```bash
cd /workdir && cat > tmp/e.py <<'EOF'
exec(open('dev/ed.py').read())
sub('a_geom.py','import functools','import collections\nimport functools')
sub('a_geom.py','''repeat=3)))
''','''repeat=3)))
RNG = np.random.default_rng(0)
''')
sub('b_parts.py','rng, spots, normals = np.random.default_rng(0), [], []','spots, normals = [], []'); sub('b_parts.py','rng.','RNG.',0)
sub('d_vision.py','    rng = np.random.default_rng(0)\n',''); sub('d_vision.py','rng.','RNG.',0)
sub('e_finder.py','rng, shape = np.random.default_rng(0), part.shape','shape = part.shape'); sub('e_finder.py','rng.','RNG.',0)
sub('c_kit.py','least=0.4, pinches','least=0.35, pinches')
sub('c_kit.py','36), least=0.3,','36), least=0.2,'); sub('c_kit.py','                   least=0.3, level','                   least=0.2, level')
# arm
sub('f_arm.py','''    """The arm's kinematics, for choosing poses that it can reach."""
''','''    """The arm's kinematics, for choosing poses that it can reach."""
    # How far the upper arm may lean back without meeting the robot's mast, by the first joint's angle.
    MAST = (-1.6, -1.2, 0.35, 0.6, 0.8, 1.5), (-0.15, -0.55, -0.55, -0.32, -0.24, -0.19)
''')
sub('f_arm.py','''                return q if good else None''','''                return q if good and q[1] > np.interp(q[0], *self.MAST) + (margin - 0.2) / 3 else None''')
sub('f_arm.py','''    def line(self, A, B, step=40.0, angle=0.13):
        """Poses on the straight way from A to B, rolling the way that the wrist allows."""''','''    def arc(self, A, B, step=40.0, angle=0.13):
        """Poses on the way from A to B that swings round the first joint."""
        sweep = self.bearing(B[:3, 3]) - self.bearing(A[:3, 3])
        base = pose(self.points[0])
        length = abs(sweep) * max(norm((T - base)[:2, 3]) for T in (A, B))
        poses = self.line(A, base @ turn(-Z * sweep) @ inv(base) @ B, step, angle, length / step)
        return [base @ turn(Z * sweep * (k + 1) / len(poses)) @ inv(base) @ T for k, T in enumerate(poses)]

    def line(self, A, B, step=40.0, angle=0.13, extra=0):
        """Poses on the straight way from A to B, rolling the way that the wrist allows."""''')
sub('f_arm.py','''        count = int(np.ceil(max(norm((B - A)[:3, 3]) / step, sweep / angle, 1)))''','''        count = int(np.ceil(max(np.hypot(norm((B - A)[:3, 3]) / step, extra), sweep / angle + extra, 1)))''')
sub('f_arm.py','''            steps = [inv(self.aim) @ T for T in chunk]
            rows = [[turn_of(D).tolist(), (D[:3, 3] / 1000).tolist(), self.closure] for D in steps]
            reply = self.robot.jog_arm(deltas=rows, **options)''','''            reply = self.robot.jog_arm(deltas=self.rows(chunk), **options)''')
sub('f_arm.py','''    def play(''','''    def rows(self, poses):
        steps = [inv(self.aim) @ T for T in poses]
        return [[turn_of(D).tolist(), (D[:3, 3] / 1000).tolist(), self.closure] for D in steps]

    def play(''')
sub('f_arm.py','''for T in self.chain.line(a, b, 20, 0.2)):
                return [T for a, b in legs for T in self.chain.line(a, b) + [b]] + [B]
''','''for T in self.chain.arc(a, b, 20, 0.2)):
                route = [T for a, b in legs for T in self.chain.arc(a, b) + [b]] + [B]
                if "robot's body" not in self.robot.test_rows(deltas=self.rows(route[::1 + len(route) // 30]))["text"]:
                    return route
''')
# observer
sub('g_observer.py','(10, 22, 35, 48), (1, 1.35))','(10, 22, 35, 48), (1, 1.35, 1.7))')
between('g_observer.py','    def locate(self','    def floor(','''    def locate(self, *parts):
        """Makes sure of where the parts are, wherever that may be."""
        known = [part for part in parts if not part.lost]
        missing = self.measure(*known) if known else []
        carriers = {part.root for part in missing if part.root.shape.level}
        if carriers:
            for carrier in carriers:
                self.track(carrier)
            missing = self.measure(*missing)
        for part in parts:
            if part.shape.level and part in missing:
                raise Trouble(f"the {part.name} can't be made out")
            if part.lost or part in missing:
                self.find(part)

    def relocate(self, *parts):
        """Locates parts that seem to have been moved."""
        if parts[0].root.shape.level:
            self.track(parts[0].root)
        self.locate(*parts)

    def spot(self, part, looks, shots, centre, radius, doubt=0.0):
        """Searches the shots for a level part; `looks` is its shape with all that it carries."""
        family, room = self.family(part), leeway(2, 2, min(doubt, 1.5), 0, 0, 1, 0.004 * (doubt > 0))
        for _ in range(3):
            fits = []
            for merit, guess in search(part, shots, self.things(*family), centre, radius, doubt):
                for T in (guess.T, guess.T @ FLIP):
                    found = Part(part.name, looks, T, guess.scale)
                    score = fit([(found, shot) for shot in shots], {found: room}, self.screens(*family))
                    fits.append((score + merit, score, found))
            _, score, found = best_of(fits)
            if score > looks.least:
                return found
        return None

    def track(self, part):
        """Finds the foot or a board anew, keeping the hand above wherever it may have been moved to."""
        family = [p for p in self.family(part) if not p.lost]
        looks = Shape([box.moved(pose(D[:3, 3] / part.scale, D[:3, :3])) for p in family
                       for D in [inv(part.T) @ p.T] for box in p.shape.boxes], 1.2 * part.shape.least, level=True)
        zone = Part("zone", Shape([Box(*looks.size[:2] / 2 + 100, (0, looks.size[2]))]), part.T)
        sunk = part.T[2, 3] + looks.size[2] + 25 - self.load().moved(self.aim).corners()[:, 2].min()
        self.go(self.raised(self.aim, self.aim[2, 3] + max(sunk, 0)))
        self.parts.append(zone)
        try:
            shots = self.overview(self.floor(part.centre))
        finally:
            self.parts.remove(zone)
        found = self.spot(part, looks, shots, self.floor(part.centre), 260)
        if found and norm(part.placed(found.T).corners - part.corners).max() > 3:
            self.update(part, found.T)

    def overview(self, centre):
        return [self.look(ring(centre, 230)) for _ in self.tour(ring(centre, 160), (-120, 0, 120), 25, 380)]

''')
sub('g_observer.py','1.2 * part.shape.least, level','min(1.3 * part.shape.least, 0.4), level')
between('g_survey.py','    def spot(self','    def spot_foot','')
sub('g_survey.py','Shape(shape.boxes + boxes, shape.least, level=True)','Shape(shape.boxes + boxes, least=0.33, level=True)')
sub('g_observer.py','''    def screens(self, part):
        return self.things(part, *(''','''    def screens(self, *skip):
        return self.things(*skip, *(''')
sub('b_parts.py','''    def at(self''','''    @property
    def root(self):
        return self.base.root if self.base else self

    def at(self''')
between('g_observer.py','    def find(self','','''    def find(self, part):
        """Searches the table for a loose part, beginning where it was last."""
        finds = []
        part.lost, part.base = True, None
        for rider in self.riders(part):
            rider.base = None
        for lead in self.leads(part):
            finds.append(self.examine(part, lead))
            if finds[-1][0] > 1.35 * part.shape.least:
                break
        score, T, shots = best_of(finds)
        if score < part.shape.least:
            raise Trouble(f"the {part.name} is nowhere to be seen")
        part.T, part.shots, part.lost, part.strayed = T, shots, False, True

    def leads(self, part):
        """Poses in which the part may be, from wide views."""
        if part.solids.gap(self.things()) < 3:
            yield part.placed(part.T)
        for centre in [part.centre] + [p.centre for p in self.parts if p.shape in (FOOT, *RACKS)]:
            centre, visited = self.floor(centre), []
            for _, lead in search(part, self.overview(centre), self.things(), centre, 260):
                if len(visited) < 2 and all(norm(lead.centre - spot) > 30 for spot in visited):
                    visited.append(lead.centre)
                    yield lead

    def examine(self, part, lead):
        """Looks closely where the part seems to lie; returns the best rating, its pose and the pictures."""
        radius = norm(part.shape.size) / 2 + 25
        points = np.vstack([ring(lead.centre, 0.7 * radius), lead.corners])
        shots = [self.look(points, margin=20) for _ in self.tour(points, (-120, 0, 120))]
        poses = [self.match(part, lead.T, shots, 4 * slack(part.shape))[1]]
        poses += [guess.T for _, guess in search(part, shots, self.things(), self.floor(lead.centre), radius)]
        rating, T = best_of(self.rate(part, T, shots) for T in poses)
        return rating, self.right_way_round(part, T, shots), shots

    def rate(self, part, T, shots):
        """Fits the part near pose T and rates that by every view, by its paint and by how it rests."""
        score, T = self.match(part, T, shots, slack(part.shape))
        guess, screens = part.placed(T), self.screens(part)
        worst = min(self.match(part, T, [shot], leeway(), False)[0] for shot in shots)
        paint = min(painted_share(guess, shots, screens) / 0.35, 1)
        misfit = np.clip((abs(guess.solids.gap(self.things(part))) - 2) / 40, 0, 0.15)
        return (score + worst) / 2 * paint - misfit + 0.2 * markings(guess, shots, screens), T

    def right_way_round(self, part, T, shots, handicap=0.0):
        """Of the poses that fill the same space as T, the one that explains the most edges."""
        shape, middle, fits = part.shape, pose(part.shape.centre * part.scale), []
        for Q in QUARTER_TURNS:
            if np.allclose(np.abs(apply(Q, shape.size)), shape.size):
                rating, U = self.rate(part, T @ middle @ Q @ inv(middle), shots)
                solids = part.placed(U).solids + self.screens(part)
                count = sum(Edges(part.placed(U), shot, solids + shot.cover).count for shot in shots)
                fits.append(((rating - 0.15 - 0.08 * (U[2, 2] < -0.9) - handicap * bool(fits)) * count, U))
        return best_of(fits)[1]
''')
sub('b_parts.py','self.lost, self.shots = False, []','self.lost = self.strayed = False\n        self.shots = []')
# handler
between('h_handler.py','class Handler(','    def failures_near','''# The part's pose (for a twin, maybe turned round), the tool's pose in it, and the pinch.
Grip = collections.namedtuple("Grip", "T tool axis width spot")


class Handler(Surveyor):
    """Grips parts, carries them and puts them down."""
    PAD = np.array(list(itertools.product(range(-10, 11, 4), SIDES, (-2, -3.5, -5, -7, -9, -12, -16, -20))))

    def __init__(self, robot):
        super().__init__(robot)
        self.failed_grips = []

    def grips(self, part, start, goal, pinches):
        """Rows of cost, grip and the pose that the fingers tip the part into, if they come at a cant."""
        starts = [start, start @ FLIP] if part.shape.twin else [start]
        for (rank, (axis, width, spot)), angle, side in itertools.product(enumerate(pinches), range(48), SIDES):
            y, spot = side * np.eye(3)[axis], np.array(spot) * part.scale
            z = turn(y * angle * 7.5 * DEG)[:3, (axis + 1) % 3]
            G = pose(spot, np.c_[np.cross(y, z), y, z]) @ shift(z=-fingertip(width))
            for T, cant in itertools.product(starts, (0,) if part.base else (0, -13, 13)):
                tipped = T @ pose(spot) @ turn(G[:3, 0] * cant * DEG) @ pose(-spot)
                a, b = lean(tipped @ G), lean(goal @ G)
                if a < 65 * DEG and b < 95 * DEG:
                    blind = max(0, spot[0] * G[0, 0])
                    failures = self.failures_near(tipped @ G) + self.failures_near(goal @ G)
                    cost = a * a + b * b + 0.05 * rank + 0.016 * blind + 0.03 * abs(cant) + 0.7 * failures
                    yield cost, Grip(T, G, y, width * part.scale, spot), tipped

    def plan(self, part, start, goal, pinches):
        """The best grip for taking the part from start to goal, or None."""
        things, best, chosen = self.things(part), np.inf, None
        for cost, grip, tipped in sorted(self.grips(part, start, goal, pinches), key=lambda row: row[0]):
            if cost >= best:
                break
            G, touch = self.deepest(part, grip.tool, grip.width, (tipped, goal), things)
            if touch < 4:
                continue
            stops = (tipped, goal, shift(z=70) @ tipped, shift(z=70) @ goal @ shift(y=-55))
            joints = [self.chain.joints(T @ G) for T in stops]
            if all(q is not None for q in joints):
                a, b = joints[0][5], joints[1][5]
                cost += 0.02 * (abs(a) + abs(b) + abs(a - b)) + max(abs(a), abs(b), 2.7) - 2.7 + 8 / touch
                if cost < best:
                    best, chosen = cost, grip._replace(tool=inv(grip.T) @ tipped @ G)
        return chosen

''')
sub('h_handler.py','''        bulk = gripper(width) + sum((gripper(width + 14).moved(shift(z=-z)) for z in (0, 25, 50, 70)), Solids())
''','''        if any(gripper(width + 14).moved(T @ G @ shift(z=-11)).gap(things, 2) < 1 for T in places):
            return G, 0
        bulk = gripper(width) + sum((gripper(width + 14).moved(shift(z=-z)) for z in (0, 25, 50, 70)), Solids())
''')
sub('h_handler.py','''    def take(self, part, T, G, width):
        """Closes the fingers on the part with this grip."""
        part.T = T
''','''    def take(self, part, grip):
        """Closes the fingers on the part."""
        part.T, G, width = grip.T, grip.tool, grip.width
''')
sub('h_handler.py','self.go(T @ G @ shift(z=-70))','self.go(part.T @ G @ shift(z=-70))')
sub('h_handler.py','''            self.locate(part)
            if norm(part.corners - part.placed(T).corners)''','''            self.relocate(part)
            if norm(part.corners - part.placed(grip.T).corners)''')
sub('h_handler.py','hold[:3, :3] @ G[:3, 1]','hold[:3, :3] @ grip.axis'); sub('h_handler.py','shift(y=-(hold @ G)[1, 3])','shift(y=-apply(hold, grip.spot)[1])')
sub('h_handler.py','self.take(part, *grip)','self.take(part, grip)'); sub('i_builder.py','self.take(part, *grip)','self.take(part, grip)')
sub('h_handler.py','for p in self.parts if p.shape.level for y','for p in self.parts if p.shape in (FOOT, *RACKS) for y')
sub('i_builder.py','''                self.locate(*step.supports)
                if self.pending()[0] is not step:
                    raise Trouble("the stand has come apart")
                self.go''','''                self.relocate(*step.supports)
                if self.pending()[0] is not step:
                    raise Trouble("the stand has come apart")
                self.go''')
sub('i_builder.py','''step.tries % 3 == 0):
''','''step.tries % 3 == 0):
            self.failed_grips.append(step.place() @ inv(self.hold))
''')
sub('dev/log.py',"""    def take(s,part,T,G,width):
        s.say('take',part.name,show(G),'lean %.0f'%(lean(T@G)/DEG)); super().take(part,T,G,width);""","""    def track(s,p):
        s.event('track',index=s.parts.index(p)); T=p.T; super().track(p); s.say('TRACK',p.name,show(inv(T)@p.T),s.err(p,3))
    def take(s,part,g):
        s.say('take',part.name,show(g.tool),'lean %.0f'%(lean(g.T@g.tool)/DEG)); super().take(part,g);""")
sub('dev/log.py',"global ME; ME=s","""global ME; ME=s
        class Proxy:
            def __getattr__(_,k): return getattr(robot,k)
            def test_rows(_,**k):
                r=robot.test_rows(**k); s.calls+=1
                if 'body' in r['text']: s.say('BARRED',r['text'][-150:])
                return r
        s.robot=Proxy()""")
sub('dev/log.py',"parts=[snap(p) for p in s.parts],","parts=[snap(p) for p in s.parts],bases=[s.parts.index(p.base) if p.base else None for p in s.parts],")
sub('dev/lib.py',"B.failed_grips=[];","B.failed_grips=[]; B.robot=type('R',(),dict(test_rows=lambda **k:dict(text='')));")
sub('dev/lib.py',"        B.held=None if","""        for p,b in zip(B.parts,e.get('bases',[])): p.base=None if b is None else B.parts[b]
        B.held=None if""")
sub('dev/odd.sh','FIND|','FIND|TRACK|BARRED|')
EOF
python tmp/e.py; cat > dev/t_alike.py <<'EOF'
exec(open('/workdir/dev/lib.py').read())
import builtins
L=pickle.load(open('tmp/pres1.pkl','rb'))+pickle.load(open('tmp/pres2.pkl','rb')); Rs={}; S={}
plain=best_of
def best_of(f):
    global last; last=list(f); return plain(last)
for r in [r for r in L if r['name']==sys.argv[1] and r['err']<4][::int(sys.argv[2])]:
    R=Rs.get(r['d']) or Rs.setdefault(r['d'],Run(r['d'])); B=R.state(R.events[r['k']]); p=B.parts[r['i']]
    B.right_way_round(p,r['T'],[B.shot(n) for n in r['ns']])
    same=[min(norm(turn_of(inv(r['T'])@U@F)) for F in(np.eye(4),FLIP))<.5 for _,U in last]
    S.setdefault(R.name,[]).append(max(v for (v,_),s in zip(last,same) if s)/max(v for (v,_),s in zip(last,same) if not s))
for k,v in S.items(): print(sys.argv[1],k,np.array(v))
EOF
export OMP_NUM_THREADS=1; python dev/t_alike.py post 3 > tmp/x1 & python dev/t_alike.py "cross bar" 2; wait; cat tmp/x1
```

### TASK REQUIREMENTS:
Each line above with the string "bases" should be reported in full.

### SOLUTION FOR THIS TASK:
sub('dev/log.py',"parts=[snap(p) for p in s.parts],","parts=[snap(p) for p in s.parts],bases=[s.parts.index(p.base) if p.base else None for p in s.parts],")
sub('dev/lib.py',"        B.held=None if","""        for p,b in zip(B.parts,e.get('bases',[])): p.base=None if b is None else B.parts[b]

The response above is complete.